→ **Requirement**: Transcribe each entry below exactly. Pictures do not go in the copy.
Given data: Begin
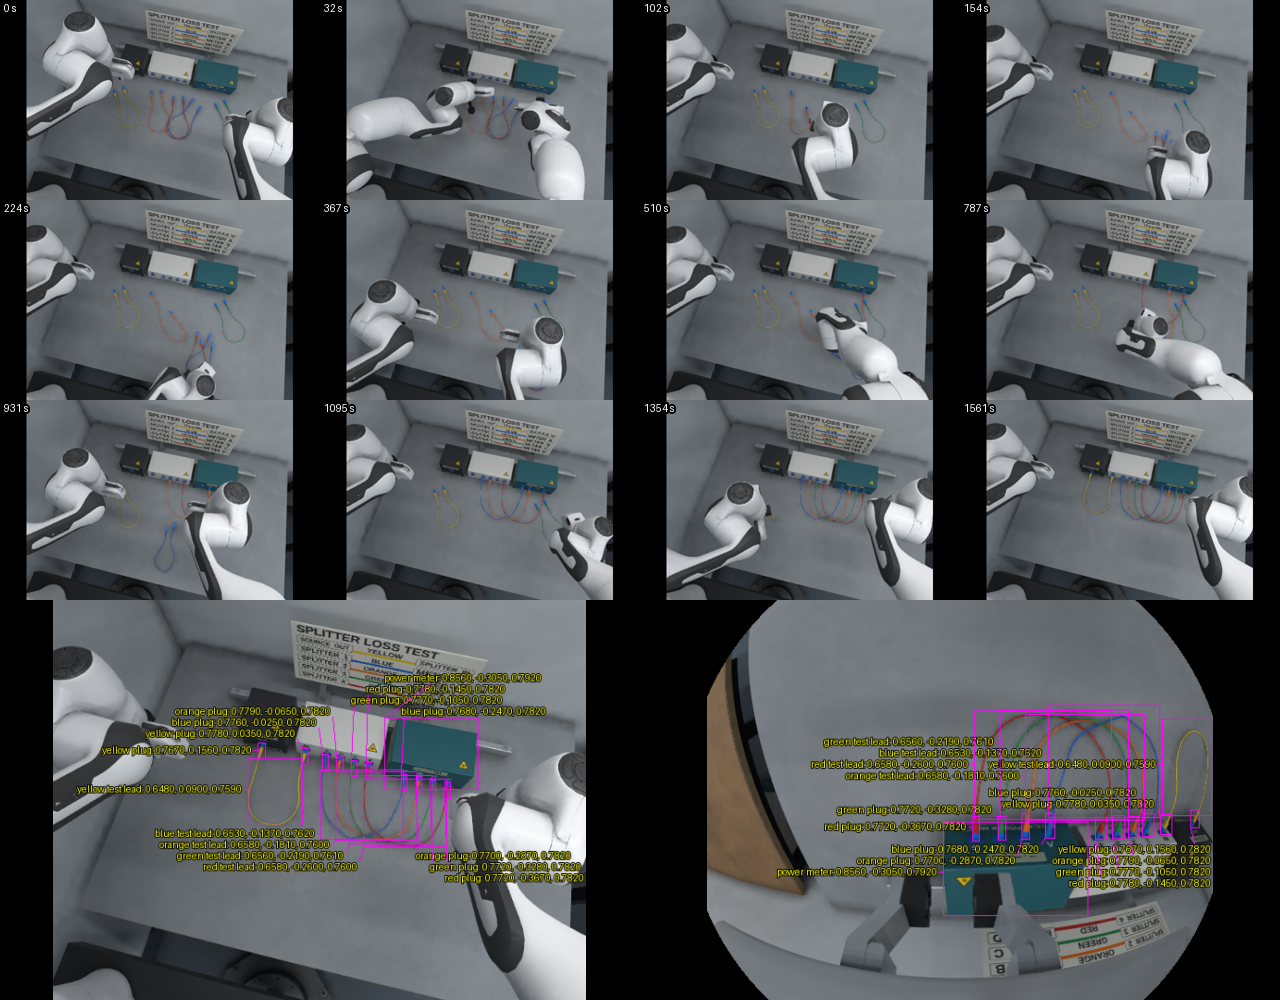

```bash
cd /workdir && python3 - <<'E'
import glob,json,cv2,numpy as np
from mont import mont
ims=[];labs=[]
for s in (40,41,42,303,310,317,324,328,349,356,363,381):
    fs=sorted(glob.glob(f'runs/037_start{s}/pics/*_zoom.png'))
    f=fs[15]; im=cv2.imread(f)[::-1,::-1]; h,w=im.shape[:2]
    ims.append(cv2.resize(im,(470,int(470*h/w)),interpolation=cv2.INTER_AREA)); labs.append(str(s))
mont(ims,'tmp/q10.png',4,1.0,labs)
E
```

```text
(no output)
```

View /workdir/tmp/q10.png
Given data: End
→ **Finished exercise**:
```bash
cd /workdir && python3 - <<'E'
import glob,json,cv2,numpy as np
from mont import mont
ims=[];labs=[]
for s in (40,41,42,303,310,317,324,328,349,356,363,381):
    fs=sorted(glob.glob(f'runs/037_start{s}/pics/*_zoom.png'))
    f=fs[15]; im=cv2.imread(f)[::-1,::-1]; h,w=im.shape[:2]
    ims.append(cv2.resize(im,(470,int(470*h/w)),interpolation=cv2.INTER_AREA)); labs.append(str(s))
mont(ims,'tmp/q10.png',4,1.0,labs)
E
```

```text
(no output)
```

View /workdir/tmp/q10.png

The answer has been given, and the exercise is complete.